Sometimes my husband and I will be trying to decide what to have for dinner and he'll say "Whatever you want, baby" and that's about the only time when I want to divorce him.

I might ask my daughter what she wants to do on a Saturday and she'll give me a teenage shrug and so I'll make a decision which is then invariably disappointing and that's about the only time I want to run away (That's a lie. I'm living in Trump's America and want to run away literally all of the time).

Throughout my average working day, I'm met with "what do you think about..." or "what should we do about" roughly every 13 seconds. Of late, when I hear that, all I think is "mustard." I prefer mustard to ketchup. Of this I am abidingly certain. I may waffle, though, between spicy brown and yellow. I never say "mustard" aloud, but I am always thinking it.

I was getting a pedicure on Saturday (this is the most first world problems post ever, isn't it?) and the dude poking aggressively at my toe cuticles told me I was too sensitive when I flinched (I should find a better pedicure place but then that's just another decision and also they have a parking lot which makes it so easy) and then he asked if the pedicure was all I wanted.

"Yep," I said.

"Are you sure?" he said. "Something about your eyebrows, maybe?"

(I really should find a better pedicure place.)

Do I have to make decisions about my eyebrows now? I never thought about my eyebrows in the 80s, 90s or 00s. For some reason this decade I'm asked to start paying attention to them and my head is too full and if I agree to do "something about my eyebrows" all I'll be able to think is "mustard" and no one, no matter how gentle they are with toenail cuticles, will know how to translate "mustard" into some eyebrow shape.

I think I'll make one more decision and decide not to give a shit about my eyebrows. I wear spectacles (that's right, I said "spectacles" because I am classy) every day so who can even see my dumb eyebrows?

Mustard is superior to ketchup, tho. And your eyebrows are probably fine.


Sunday, June 10, 2018

Internet-ish

A few days ago, I shared this silly internet meme about how to find your British royal name. It was goofy and I mostly shared it because both my grandmothers were named Mary and that is a thing that Irish Americans probably all have in common so that's fun. Three separate people jumped on the comments thread to tell me how I was sharing a thing that gives people the answers to your various security questions (name of your first pet, street where you grew up, etc).

Tip: don't "actually" someone until you've read up the thread, guys! I can only be scolded for the same thing so many times before I get huffy!

Anyhoo, I told all these guys that I felt like those questions were easy enough to find out from anyone and besides, who the hell is asking for a grandparent's first name on a security question?

And then a couple of days later I was signing up for some dumb account and that was the security question they asked.

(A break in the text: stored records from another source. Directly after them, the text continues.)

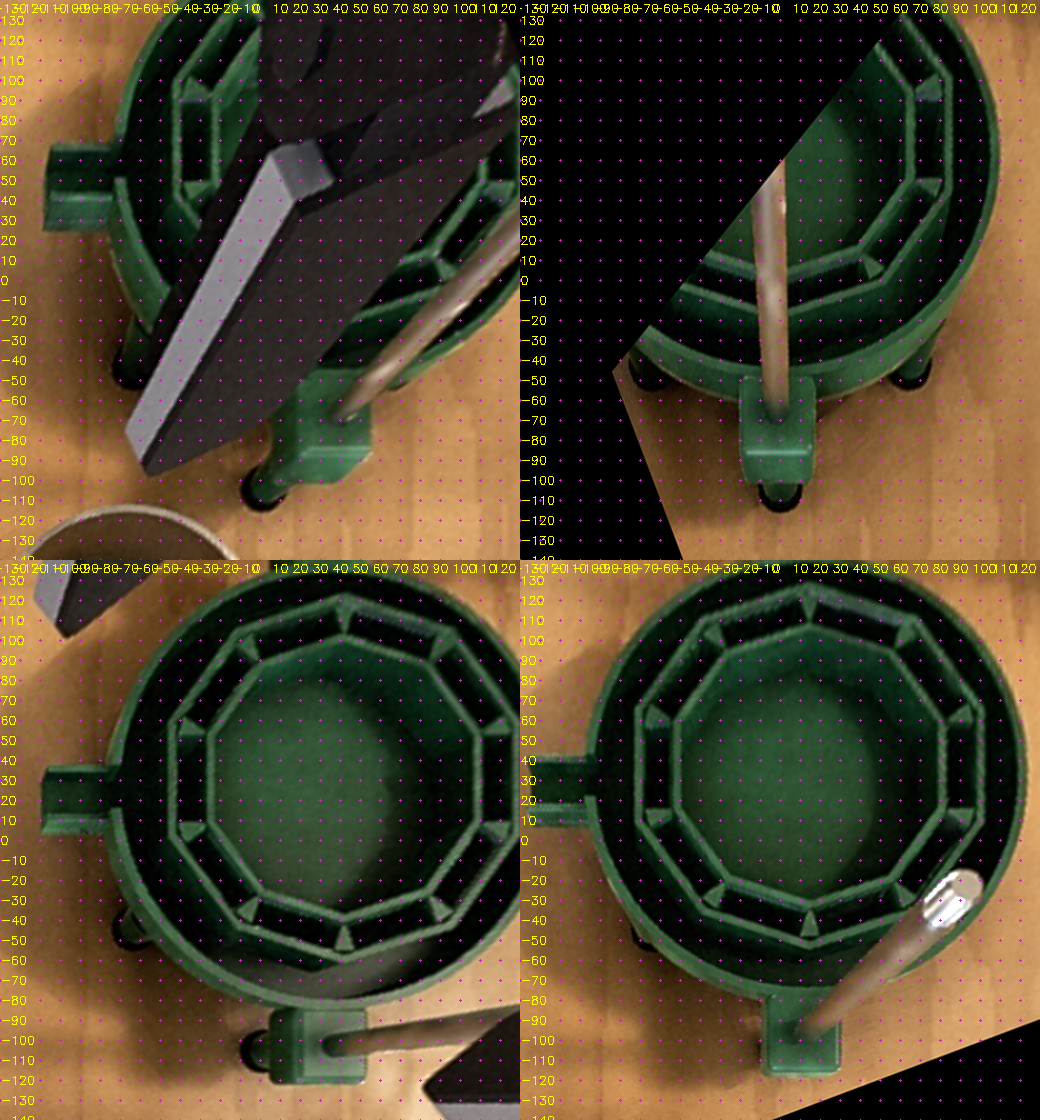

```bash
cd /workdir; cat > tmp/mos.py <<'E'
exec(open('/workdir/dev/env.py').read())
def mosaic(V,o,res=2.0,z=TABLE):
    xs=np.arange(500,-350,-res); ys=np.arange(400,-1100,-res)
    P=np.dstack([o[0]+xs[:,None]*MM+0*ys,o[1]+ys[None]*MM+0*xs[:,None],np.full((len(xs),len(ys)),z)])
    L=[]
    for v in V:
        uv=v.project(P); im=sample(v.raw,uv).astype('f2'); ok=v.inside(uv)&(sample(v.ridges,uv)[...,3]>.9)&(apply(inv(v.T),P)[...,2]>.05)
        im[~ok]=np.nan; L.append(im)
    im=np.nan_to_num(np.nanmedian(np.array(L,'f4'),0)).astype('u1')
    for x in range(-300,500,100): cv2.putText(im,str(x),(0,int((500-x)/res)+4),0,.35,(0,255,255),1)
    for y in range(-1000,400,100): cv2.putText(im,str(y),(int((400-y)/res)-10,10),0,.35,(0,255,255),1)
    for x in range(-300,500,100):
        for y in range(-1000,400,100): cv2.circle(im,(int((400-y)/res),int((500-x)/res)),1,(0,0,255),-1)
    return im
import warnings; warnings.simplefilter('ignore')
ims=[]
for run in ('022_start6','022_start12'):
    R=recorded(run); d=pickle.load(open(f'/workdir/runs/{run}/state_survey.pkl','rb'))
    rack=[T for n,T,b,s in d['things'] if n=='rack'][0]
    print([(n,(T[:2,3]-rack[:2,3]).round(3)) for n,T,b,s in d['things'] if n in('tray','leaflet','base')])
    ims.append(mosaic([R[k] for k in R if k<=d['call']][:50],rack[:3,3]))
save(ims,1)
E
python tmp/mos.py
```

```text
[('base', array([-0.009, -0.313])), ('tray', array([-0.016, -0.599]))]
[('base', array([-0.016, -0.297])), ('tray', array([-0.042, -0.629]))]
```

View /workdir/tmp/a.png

So, I felt dumb. And I felt dumb in the way that I really hate to feel dumb, because I like to think my Internet IQ is pretty high (unlike my Marvel IQ because I still don't know if Paul Bettany is a mutant or a person or a robot or what) and falling for some dumb phishing thing like that makes me feel old and stupid and out of touch.

I come from a generation that's not particular exercised about privacy. I still remember going full Navin Johnson when I got my first apartment in Chicago - excitedly cracking open the white pages and staring all starry-eyed at my name, address and phone number and feeling like a Real Girl Now! And now I live in a world where I alternately feel like I'm way too worried about privacy and not nearly worried enough and I can feel both of these things at the same time especially since it means I don't have to answer the phone if I don't know who's calling (Seriously! Remember when you had to pick up the phone to find out who was on the other end? That was the worst!)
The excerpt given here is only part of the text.